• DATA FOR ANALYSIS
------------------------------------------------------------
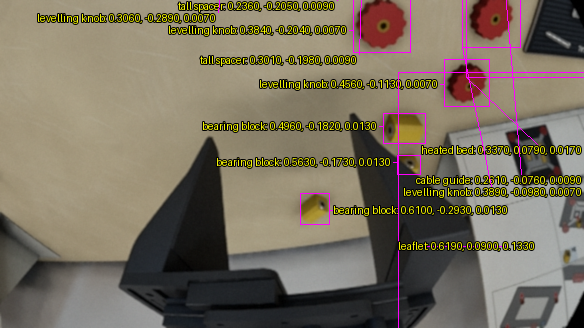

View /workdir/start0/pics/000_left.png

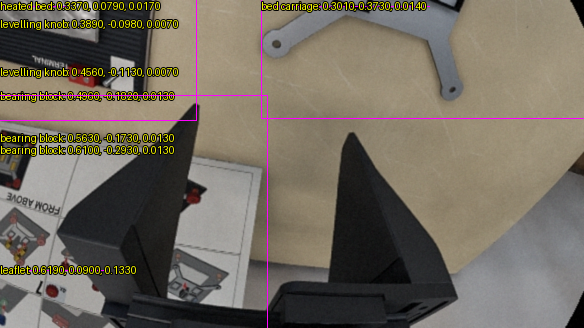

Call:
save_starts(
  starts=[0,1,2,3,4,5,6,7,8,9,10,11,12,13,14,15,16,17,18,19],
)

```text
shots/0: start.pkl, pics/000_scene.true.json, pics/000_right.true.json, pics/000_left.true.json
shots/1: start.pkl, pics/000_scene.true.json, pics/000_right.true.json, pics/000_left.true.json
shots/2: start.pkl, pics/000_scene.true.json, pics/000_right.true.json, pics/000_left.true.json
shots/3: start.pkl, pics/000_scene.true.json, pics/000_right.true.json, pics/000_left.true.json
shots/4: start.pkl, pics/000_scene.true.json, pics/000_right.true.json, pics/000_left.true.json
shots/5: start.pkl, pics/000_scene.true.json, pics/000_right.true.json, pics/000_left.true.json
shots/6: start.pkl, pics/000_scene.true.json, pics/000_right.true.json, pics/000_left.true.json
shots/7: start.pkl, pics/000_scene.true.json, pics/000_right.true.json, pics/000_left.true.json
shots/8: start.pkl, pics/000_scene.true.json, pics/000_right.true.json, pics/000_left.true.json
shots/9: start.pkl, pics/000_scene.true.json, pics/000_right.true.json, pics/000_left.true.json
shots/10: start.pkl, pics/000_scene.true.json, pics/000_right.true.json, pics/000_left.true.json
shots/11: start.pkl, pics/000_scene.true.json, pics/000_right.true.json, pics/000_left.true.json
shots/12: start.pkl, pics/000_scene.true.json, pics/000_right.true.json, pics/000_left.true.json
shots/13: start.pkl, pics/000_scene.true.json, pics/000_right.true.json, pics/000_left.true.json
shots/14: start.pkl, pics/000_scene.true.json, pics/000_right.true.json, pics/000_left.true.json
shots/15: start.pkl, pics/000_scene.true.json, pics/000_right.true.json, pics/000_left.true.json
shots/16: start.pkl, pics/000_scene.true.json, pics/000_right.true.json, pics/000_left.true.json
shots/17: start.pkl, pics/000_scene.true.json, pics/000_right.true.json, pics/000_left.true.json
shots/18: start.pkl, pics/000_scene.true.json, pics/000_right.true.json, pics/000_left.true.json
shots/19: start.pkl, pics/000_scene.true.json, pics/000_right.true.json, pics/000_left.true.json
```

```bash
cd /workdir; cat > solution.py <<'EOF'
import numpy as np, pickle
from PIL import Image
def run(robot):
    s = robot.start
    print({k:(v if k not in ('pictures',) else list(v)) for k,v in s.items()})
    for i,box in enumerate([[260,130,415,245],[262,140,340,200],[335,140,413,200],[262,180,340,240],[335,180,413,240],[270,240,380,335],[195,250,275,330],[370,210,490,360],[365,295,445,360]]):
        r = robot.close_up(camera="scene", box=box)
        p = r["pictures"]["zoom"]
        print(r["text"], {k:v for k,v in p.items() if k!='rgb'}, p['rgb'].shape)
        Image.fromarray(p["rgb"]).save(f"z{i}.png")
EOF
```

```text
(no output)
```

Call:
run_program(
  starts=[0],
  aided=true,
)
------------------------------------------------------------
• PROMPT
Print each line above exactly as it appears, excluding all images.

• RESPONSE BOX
View /workdir/start0/pics/000_left.png


Call:
save_starts(
  starts=[0,1,2,3,4,5,6,7,8,9,10,11,12,13,14,15,16,17,18,19],
)

```text
shots/0: start.pkl, pics/000_scene.true.json, pics/000_right.true.json, pics/000_left.true.json
shots/1: start.pkl, pics/000_scene.true.json, pics/000_right.true.json, pics/000_left.true.json
shots/2: start.pkl, pics/000_scene.true.json, pics/000_right.true.json, pics/000_left.true.json
shots/3: start.pkl, pics/000_scene.true.json, pics/000_right.true.json, pics/000_left.true.json
shots/4: start.pkl, pics/000_scene.true.json, pics/000_right.true.json, pics/000_left.true.json
shots/5: start.pkl, pics/000_scene.true.json, pics/000_right.true.json, pics/000_left.true.json
shots/6: start.pkl, pics/000_scene.true.json, pics/000_right.true.json, pics/000_left.true.json
shots/7: start.pkl, pics/000_scene.true.json, pics/000_right.true.json, pics/000_left.true.json
shots/8: start.pkl, pics/000_scene.true.json, pics/000_right.true.json, pics/000_left.true.json
shots/9: start.pkl, pics/000_scene.true.json, pics/000_right.true.json, pics/000_left.true.json
shots/10: start.pkl, pics/000_scene.true.json, pics/000_right.true.json, pics/000_left.true.json
shots/11: start.pkl, pics/000_scene.true.json, pics/000_right.true.json, pics/000_left.true.json
shots/12: start.pkl, pics/000_scene.true.json, pics/000_right.true.json, pics/000_left.true.json
shots/13: start.pkl, pics/000_scene.true.json, pics/000_right.true.json, pics/000_left.true.json
shots/14: start.pkl, pics/000_scene.true.json, pics/000_right.true.json, pics/000_left.true.json
shots/15: start.pkl, pics/000_scene.true.json, pics/000_right.true.json, pics/000_left.true.json
shots/16: start.pkl, pics/000_scene.true.json, pics/000_right.true.json, pics/000_left.true.json
shots/17: start.pkl, pics/000_scene.true.json, pics/000_right.true.json, pics/000_left.true.json
shots/18: start.pkl, pics/000_scene.true.json, pics/000_right.true.json, pics/000_left.true.json
shots/19: start.pkl, pics/000_scene.true.json, pics/000_right.true.json, pics/000_left.true.json
```

```bash
cd /workdir; cat > solution.py <<'EOF'
import numpy as np, pickle
from PIL import Image
def run(robot):
    s = robot.start
    print({k:(v if k not in ('pictures',) else list(v)) for k,v in s.items()})
    for i,box in enumerate([[260,130,415,245],[262,140,340,200],[335,140,413,200],[262,180,340,240],[335,180,413,240],[270,240,380,335],[195,250,275,330],[370,210,490,360],[365,295,445,360]]):
        r = robot.close_up(camera="scene", box=box)
        p = r["pictures"]["zoom"]
        print(r["text"], {k:v for k,v in p.items() if k!='rgb'}, p['rgb'].shape)
        Image.fromarray(p["rgb"]).save(f"z{i}.png")
EOF
```

```text
(no output)
```

Call:
run_program(
  starts=[0],
  aided=true,
)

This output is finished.